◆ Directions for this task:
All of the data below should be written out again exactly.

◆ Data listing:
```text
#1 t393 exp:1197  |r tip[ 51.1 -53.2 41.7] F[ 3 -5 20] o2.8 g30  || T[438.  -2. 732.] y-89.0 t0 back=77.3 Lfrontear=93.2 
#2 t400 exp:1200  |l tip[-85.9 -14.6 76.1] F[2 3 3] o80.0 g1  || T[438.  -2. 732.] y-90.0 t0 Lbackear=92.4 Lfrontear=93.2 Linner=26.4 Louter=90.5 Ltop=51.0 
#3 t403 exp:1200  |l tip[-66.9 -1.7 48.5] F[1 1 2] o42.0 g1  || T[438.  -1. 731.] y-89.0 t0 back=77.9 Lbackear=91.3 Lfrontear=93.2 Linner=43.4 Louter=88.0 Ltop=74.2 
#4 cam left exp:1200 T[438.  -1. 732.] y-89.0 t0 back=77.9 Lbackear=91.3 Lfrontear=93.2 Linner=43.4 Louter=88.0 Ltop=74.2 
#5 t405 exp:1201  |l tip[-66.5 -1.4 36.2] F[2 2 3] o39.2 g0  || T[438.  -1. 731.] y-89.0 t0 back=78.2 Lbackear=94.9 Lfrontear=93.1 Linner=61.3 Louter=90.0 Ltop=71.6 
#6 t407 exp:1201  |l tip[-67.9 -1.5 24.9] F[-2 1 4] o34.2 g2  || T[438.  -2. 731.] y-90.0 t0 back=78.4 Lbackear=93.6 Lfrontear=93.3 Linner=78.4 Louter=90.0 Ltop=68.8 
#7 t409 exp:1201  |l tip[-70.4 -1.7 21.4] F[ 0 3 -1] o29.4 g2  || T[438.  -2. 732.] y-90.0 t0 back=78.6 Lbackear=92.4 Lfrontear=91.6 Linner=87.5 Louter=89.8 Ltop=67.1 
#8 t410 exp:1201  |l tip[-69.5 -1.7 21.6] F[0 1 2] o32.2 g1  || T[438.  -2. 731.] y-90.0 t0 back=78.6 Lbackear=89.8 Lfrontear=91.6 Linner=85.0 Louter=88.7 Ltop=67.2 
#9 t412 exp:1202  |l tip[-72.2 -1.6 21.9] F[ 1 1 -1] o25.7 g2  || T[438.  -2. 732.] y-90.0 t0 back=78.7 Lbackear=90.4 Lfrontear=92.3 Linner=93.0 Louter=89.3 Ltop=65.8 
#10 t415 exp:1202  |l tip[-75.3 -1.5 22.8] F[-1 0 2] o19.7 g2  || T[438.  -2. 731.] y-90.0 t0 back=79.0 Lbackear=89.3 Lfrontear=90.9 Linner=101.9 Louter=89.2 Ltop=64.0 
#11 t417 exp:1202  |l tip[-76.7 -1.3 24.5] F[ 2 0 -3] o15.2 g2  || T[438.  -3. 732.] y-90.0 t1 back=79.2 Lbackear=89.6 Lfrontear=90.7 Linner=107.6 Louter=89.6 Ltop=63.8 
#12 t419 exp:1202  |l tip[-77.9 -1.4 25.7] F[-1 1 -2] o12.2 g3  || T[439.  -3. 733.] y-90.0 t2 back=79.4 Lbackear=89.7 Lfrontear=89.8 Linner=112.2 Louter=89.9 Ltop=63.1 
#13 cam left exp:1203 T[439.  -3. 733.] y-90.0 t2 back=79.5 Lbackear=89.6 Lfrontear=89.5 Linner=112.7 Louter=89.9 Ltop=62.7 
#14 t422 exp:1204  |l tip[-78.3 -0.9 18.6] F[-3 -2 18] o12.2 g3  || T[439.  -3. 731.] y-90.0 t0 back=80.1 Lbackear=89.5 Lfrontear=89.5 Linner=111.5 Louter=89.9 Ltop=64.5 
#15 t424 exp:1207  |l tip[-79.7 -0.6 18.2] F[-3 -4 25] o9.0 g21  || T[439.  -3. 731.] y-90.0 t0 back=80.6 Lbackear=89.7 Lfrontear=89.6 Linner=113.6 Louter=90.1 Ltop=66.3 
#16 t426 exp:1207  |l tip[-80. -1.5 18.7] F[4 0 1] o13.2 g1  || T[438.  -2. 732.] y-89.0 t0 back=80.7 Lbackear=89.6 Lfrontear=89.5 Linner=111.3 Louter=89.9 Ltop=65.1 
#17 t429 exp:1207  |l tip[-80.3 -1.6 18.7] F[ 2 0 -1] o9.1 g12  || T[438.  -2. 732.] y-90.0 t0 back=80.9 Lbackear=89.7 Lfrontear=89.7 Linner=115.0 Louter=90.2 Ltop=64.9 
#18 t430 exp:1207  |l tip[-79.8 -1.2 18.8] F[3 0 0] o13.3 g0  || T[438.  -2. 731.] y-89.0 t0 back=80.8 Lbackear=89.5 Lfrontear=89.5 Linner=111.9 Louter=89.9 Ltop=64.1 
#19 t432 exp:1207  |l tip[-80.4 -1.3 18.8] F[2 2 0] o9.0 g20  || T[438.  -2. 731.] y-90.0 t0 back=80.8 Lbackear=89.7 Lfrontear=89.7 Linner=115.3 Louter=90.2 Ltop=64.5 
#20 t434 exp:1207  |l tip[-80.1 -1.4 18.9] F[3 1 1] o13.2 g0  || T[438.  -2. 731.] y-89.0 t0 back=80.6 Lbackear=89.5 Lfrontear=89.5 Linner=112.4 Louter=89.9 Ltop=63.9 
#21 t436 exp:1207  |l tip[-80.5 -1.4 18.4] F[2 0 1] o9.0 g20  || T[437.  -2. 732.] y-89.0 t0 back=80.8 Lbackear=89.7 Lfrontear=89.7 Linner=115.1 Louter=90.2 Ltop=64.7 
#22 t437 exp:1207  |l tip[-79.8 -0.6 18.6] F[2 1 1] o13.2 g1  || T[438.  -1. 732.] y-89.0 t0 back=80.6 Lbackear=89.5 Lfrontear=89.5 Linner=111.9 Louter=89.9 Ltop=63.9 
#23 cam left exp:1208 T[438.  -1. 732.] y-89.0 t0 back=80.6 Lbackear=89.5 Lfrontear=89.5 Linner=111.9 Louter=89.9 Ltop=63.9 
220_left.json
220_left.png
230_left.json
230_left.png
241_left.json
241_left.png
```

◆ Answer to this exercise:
```text
#1 t393 exp:1197  |r tip[ 51.1 -53.2 41.7] F[ 3 -5 20] o2.8 g30  || T[438.  -2. 732.] y-89.0 t0 back=77.3 Lfrontear=93.2 
#2 t400 exp:1200  |l tip[-85.9 -14.6 76.1] F[2 3 3] o80.0 g1  || T[438.  -2. 732.] y-90.0 t0 Lbackear=92.4 Lfrontear=93.2 Linner=26.4 Louter=90.5 Ltop=51.0 
#3 t403 exp:1200  |l tip[-66.9 -1.7 48.5] F[1 1 2] o42.0 g1  || T[438.  -1. 731.] y-89.0 t0 back=77.9 Lbackear=91.3 Lfrontear=93.2 Linner=43.4 Louter=88.0 Ltop=74.2 
#4 cam left exp:1200 T[438.  -1. 732.] y-89.0 t0 back=77.9 Lbackear=91.3 Lfrontear=93.2 Linner=43.4 Louter=88.0 Ltop=74.2 
#5 t405 exp:1201  |l tip[-66.5 -1.4 36.2] F[2 2 3] o39.2 g0  || T[438.  -1. 731.] y-89.0 t0 back=78.2 Lbackear=94.9 Lfrontear=93.1 Linner=61.3 Louter=90.0 Ltop=71.6 
#6 t407 exp:1201  |l tip[-67.9 -1.5 24.9] F[-2 1 4] o34.2 g2  || T[438.  -2. 731.] y-90.0 t0 back=78.4 Lbackear=93.6 Lfrontear=93.3 Linner=78.4 Louter=90.0 Ltop=68.8 
#7 t409 exp:1201  |l tip[-70.4 -1.7 21.4] F[ 0 3 -1] o29.4 g2  || T[438.  -2. 732.] y-90.0 t0 back=78.6 Lbackear=92.4 Lfrontear=91.6 Linner=87.5 Louter=89.8 Ltop=67.1 
#8 t410 exp:1201  |l tip[-69.5 -1.7 21.6] F[0 1 2] o32.2 g1  || T[438.  -2. 731.] y-90.0 t0 back=78.6 Lbackear=89.8 Lfrontear=91.6 Linner=85.0 Louter=88.7 Ltop=67.2 
#9 t412 exp:1202  |l tip[-72.2 -1.6 21.9] F[ 1 1 -1] o25.7 g2  || T[438.  -2. 732.] y-90.0 t0 back=78.7 Lbackear=90.4 Lfrontear=92.3 Linner=93.0 Louter=89.3 Ltop=65.8 
#10 t415 exp:1202  |l tip[-75.3 -1.5 22.8] F[-1 0 2] o19.7 g2  || T[438.  -2. 731.] y-90.0 t0 back=79.0 Lbackear=89.3 Lfrontear=90.9 Linner=101.9 Louter=89.2 Ltop=64.0 
#11 t417 exp:1202  |l tip[-76.7 -1.3 24.5] F[ 2 0 -3] o15.2 g2  || T[438.  -3. 732.] y-90.0 t1 back=79.2 Lbackear=89.6 Lfrontear=90.7 Linner=107.6 Louter=89.6 Ltop=63.8 
#12 t419 exp:1202  |l tip[-77.9 -1.4 25.7] F[-1 1 -2] o12.2 g3  || T[439.  -3. 733.] y-90.0 t2 back=79.4 Lbackear=89.7 Lfrontear=89.8 Linner=112.2 Louter=89.9 Ltop=63.1 
#13 cam left exp:1203 T[439.  -3. 733.] y-90.0 t2 back=79.5 Lbackear=89.6 Lfrontear=89.5 Linner=112.7 Louter=89.9 Ltop=62.7 
#14 t422 exp:1204  |l tip[-78.3 -0.9 18.6] F[-3 -2 18] o12.2 g3  || T[439.  -3. 731.] y-90.0 t0 back=80.1 Lbackear=89.5 Lfrontear=89.5 Linner=111.5 Louter=89.9 Ltop=64.5 
#15 t424 exp:1207  |l tip[-79.7 -0.6 18.2] F[-3 -4 25] o9.0 g21  || T[439.  -3. 731.] y-90.0 t0 back=80.6 Lbackear=89.7 Lfrontear=89.6 Linner=113.6 Louter=90.1 Ltop=66.3 
#16 t426 exp:1207  |l tip[-80. -1.5 18.7] F[4 0 1] o13.2 g1  || T[438.  -2. 732.] y-89.0 t0 back=80.7 Lbackear=89.6 Lfrontear=89.5 Linner=111.3 Louter=89.9 Ltop=65.1 
#17 t429 exp:1207  |l tip[-80.3 -1.6 18.7] F[ 2 0 -1] o9.1 g12  || T[438.  -2. 732.] y-90.0 t0 back=80.9 Lbackear=89.7 Lfrontear=89.7 Linner=115.0 Louter=90.2 Ltop=64.9 
#18 t430 exp:1207  |l tip[-79.8 -1.2 18.8] F[3 0 0] o13.3 g0  || T[438.  -2. 731.] y-89.0 t0 back=80.8 Lbackear=89.5 Lfrontear=89.5 Linner=111.9 Louter=89.9 Ltop=64.1 
#19 t432 exp:1207  |l tip[-80.4 -1.3 18.8] F[2 2 0] o9.0 g20  || T[438.  -2. 731.] y-90.0 t0 back=80.8 Lbackear=89.7 Lfrontear=89.7 Linner=115.3 Louter=90.2 Ltop=64.5 
#20 t434 exp:1207  |l tip[-80.1 -1.4 18.9] F[3 1 1] o13.2 g0  || T[438.  -2. 731.] y-89.0 t0 back=80.6 Lbackear=89.5 Lfrontear=89.5 Linner=112.4 Louter=89.9 Ltop=63.9 
#21 t436 exp:1207  |l tip[-80.5 -1.4 18.4] F[2 0 1] o9.0 g20  || T[437.  -2. 732.] y-89.0 t0 back=80.8 Lbackear=89.7 Lfrontear=89.7 Linner=115.1 Louter=90.2 Ltop=64.7 
#22 t437 exp:1207  |l tip[-79.8 -0.6 18.6] F[2 1 1] o13.2 g1  || T[438.  -1. 732.] y-89.0 t0 back=80.6 Lbackear=89.5 Lfrontear=89.5 Linner=111.9 Louter=89.9 Ltop=63.9 
#23 cam left exp:1208 T[438.  -1. 732.] y-89.0 t0 back=80.6 Lbackear=89.5 Lfrontear=89.5 Linner=111.9 Louter=89.9 Ltop=63.9 
220_left.json
220_left.png
230_left.json
230_left.png
241_left.json
241_left.png
```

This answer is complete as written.